The second moment of grace occurred when I had the opportunity to accompany a group of students from Loyola University Chicago on a service immersion experience to rural West Virginia. Immersion experiences are at the root of my vocation and being able to share this type of experience with students is privileged. Through an experience like this, the students began to fall in love with a real understanding of what Jesuits mean when we say "men and women for and with others." Grace-filled!
The third moment occurred when I accompanied someone through the Spiritual Exercises in everyday life. As anyone will tell you, the true director of the Spiritual Exercises is God; but through our weekly meetings, I came firsthand to see how God was working in this retreatant's life and how the retreatant became more and more aware of God. Grace-filled!
This fall as I commence the next stage of my Jesuit formation called regency, I'll be working at Saint Peter's University. I begin with great excitement and joy to know that accompanying students on retreats, service projects and in everyday moments will all serve as opportunities to encounter God.
Fr. Nacciarone serves the people of God in pastoral ministry on Staten Island, New York.

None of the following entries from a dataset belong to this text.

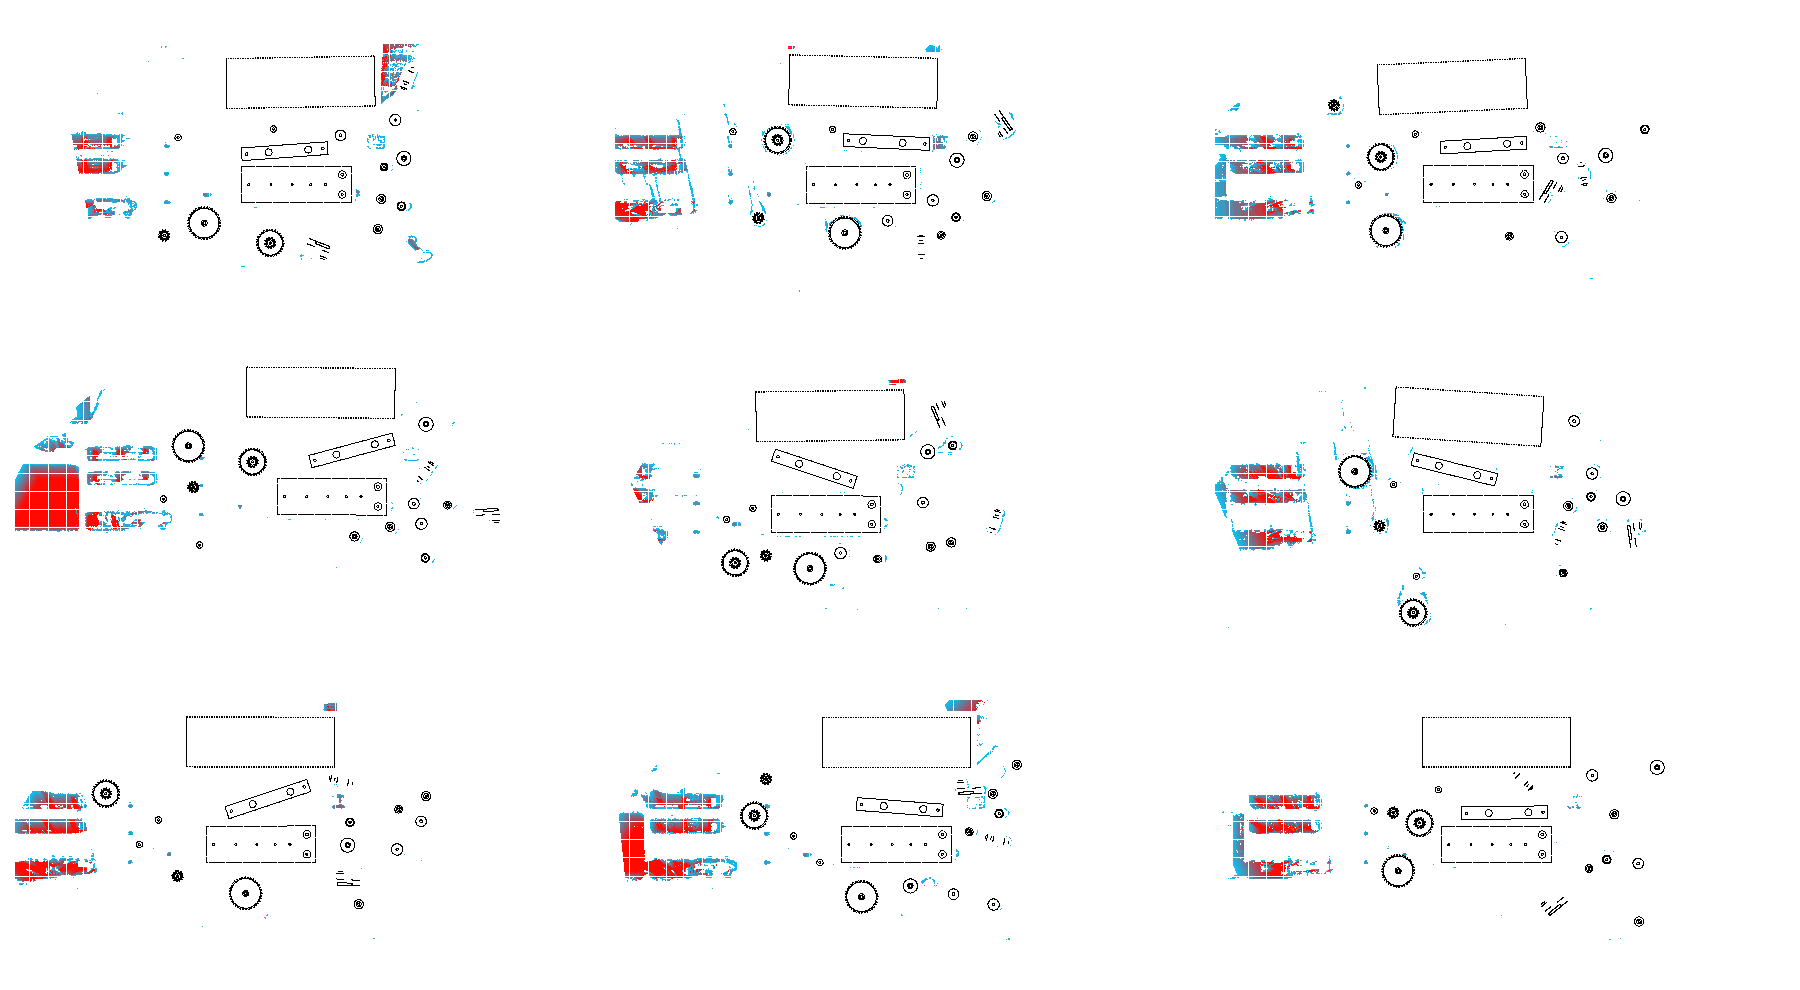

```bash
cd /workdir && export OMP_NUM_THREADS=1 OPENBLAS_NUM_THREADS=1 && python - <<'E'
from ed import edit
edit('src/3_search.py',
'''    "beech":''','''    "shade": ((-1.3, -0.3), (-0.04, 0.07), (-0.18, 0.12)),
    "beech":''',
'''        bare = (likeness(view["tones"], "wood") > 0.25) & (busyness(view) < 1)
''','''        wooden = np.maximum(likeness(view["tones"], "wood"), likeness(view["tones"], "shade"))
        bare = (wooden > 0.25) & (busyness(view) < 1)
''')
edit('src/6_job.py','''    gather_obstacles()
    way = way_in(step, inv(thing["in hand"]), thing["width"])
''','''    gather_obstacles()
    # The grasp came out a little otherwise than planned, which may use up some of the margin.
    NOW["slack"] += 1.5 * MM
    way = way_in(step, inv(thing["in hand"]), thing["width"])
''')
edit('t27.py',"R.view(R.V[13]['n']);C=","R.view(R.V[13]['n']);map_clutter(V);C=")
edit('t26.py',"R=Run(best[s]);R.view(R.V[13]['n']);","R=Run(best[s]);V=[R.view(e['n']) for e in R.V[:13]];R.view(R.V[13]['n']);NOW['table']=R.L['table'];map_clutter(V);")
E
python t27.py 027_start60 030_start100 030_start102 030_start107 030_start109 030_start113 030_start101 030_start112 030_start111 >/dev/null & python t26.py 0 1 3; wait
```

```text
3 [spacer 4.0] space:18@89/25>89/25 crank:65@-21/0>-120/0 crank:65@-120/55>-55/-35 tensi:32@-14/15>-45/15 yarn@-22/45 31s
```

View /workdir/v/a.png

As I celebrate 65 years as a Jesuit and 51 years as a priest, I reflect back in gratitude on what this vocation has meant to me. I cannot conceive of a calling that would allow me to teach in a high school in Buffalo, study chemistry at MIT, spend a year in Austria working with American soldiers, spending 40 years in three African countries teaching at universities, colleges of education, major seminaries and promoting vocations among young Africans, as well as visiting the homes of the poor in shanty compounds and rural villages.
Where else could I have been equally happy working among the affluent on the Upper East Side of Manhattan at St. Ignatius Loyola Parish as well as among the poor in Mariner's Harbor on Staten Island, where the parish is made up of Africans, African-Americans, European Americans and Hispanics of various backgrounds, all sharing the difficult life of the working poor? All of this is combined with life in community with my fellow Jesuits from many nations.
Every morning in my prayer, I can only be grateful for such a life. What is there not to be happy with? The Lord has blessed me with this vocation, and I only pray that I may live it well for the remaining years of my life, serving His people who reveal to me the riches of His person in the many men and women who have enriched my life.